In a large mixing bowl, combine the olive oil, lemon juice, minced garlic, ground cumin, ground paprika, ground turmeric, ground cinnamon, ground allspice, ground black pepper, cayenne pepper, and sea salt. Stir the mixture until well combined.

2

Add the chicken thighs to the marinade, ensuring each piece is thoroughly coated. Cover the bowl with plastic wrap and marinate in the refrigerator for at least 1 hour, or ideally overnight for maximum flavor.

3

Preheat your grill to a medium-high heat.

4

Remove the chicken from the marinade, allowing any excess to drip off, and discard the marinade.

5

Place the chicken on the preheated grill and cook for about 6-8 minutes on each side, or until the chicken is fully cooked and has nice grill marks.

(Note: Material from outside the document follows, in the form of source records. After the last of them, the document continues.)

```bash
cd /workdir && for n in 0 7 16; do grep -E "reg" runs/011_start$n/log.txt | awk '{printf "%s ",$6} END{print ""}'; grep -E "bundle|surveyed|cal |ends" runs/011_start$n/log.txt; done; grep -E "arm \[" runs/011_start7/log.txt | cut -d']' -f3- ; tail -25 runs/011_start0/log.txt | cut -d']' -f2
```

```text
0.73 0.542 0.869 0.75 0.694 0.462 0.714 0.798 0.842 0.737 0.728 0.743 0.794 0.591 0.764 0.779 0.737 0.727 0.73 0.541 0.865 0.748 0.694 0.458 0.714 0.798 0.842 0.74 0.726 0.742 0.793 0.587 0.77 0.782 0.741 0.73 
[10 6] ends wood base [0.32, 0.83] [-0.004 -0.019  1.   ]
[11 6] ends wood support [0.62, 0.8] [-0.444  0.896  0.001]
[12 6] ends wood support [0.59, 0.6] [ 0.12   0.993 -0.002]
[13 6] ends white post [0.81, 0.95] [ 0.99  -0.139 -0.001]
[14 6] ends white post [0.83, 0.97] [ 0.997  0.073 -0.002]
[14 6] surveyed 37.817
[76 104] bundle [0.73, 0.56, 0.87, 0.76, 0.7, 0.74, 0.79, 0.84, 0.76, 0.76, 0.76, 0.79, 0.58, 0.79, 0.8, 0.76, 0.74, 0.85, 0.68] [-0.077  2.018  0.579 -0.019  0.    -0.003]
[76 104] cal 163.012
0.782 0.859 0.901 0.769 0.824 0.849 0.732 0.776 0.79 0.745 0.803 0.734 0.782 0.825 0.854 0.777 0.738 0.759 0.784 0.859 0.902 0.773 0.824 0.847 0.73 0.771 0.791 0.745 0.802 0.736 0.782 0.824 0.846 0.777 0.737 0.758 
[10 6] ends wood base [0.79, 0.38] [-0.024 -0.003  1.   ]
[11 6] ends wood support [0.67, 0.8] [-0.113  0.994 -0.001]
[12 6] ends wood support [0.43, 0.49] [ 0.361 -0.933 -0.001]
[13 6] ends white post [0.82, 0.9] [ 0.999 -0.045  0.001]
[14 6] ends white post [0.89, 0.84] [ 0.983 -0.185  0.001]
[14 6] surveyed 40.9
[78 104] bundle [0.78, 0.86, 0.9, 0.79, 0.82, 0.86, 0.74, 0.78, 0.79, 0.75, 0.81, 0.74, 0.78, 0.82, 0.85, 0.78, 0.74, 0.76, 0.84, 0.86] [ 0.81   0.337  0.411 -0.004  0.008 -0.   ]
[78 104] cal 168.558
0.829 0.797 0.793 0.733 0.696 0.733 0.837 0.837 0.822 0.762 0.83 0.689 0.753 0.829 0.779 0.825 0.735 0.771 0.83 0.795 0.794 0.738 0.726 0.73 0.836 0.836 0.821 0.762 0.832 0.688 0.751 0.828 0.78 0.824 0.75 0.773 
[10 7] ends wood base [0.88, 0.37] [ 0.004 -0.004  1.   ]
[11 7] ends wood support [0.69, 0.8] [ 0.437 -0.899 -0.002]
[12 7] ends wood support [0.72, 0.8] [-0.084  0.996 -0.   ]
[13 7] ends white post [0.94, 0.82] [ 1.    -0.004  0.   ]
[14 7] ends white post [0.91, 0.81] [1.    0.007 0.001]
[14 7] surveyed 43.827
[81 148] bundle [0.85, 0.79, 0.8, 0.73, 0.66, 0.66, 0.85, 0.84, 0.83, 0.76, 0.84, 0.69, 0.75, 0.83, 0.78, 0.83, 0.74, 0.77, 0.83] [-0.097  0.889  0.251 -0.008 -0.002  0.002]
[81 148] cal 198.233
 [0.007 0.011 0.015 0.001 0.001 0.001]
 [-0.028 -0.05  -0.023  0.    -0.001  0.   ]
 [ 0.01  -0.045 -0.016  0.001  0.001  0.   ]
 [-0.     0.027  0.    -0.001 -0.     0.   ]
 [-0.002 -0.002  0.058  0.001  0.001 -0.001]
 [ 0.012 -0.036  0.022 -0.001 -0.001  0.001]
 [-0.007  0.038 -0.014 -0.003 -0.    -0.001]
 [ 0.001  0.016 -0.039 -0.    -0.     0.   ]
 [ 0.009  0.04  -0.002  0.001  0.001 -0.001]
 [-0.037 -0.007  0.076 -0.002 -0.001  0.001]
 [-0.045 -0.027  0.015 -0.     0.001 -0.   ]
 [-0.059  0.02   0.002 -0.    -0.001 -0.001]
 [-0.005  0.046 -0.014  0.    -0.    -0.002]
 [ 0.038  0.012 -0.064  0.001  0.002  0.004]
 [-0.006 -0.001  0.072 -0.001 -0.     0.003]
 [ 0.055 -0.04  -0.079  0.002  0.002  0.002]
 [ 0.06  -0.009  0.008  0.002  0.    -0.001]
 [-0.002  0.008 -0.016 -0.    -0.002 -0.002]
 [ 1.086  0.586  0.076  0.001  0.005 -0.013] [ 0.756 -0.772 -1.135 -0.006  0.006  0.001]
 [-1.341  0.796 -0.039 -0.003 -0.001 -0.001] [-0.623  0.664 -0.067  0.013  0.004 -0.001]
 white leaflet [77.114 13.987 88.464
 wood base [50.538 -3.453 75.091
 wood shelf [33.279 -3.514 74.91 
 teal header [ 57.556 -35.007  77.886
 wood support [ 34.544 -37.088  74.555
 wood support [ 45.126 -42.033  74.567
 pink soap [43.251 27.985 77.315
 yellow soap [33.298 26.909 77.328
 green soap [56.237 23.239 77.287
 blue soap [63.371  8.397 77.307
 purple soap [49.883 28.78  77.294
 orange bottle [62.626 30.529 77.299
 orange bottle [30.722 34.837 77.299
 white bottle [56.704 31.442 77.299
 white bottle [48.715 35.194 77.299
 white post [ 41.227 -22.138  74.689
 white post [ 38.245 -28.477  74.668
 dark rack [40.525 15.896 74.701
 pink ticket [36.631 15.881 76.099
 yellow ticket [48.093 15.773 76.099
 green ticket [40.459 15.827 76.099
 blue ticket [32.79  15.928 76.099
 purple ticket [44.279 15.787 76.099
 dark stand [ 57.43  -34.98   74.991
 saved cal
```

The internal temperature should register 165°F (75°C).

6

Remove the chicken from the grill and cover with foil. Allow the chicken to rest for about 5 minutes before slicing it into thin strips.

7

While the chicken is resting, heat a skillet over medium heat and add the sliced red onion. Sauté until the onion is soft and slightly caramelized, about 5 minutes.

8

To serve, place a portion of the sliced chicken on a plate and top with the sautéed onions and fresh parsley.

9

Optional: Serve with cauliflower rice or lettuce wraps to keep it Paleo-friendly.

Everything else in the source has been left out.